Every website has at least one landing page, some have dozens. In the purest sense, any page where a visitor enters your website is a landing page. This idea is also proliferated because with organic search practices almost any page of your site could be the first page a visitor sees. However, in terms of marketing and advertising, a landing page is very specific page and stands apart from the rest of your site.
How Are Successful Landing Pages Made?
There are generally two specific calls to action for a landing page. You’re asking a user to either complete a purchase or to fill out a lead form. In order to focus on one of these two actions you need to focus on the design of your page. Many landing pages are completely dissociated from the rest of the site’s design. Here are some important factors to focus on when designing your pages:
- Connect to Your Ad – You’ve just sent the user to a page based on an advertisement, you need to make sure that the message in your advertisement matches the message on your page. This may also carry into the graphics used.
- No navigation – These pages are for their specific purposes only, we don’t want people becoming distracted, investigating other parts of the site, or reading any copy not related to our conversion goals.

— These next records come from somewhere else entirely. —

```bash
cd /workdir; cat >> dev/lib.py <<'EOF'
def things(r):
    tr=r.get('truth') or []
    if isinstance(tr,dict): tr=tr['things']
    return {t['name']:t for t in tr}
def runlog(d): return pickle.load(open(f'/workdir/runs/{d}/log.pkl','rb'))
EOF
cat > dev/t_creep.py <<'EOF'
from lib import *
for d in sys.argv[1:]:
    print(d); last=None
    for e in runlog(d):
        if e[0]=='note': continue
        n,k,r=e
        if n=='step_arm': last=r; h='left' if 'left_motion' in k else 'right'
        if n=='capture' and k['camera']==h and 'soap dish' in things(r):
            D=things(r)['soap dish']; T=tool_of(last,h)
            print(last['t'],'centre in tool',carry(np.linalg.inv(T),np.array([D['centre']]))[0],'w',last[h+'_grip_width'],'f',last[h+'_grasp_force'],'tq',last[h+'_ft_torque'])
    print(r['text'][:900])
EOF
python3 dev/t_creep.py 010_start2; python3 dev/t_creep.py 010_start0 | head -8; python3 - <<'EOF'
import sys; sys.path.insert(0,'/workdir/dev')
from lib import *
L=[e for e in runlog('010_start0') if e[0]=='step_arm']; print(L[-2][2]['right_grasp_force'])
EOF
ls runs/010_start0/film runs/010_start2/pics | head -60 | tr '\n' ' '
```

- Clean and clear – Include just enough information to complete the conversion and no more.
- Make conversion easy – Don’t try and collect a lot of information on these pages. Get only what you need and make it crystal clear what that is.
- Beautiful design – If you’re going to spend any money on content for your site, these are the pages to do it. Compelling images and maybe a well-executed video are good starting points. Color use, white space, and page flow all need to be considered.
- Clear CTA – The single most important factor. Your call to action must be incredibly clear, very prominent on the page, and have enticing copy to complete the action.
- Focus on the visitor – This isn’t the time to focus on the specs for your product, this is about what your product can do for the user. Make sure all of your content is directed to what they can get out of your offer.
- Social proof – Use testimonials, quotes, or your customer list to show evidence of your offer’s worth.
- Optimized – This page should be fast and lean.
How can we Build a Landing Page in WordPress
There are a lot of different ways to approach the creation of a landing page. While it comes down to two basic methodologies – you either implement them with a theme or a plugin – there is a lot of variety within those choices.
Theme Implementations
There are two ways to use a theme for your landing page. You can choose a theme geared to make landing pages like Divi (a page builder theme) or Landing, specifically built to implement landing pages.
In addition, many standard themes come with a blank template or a template without navigation so landing pages can be easily created. Even if that template doesn’t exist you can easily create a new template that strips down the distraction and simplifies the page.
Plugin Implementations
With plugins there are several options. There are landing page services like Unbounce, Lead Pages, or Instapage that can connect to your WordPress site via a proprietary plugin. Most of the heavy lifting happens off-site and they offer a great array of services to track your performance. Most offer A/B testing so that you can really dial in on what makes the page convert successfully.
There are some plugin solutions that add landing page capabilities right onto the site. Ultimate Landing Page and Page Builder are both available from the WordPress repository. This type of solution puts most of the tracking and overhead onto your server.
Finally, there are some page builder plugins like Beaver Builder and Elementor that make creating landing pages a snap. While there aren’t specific analytics for the page, they do allow you to leverage normal analytics tools to track conversions.
Additional Information
There are some great resources available to learn more. Unbounce has a great blog focused on landing pages, of particular note are co-founder Oli Gardner’s posts.
Kissmetrics has a blog about marketing, analytics, and testing and has some good resources.
Hubspot also writes frequent posts about landing pages and how to optimize them.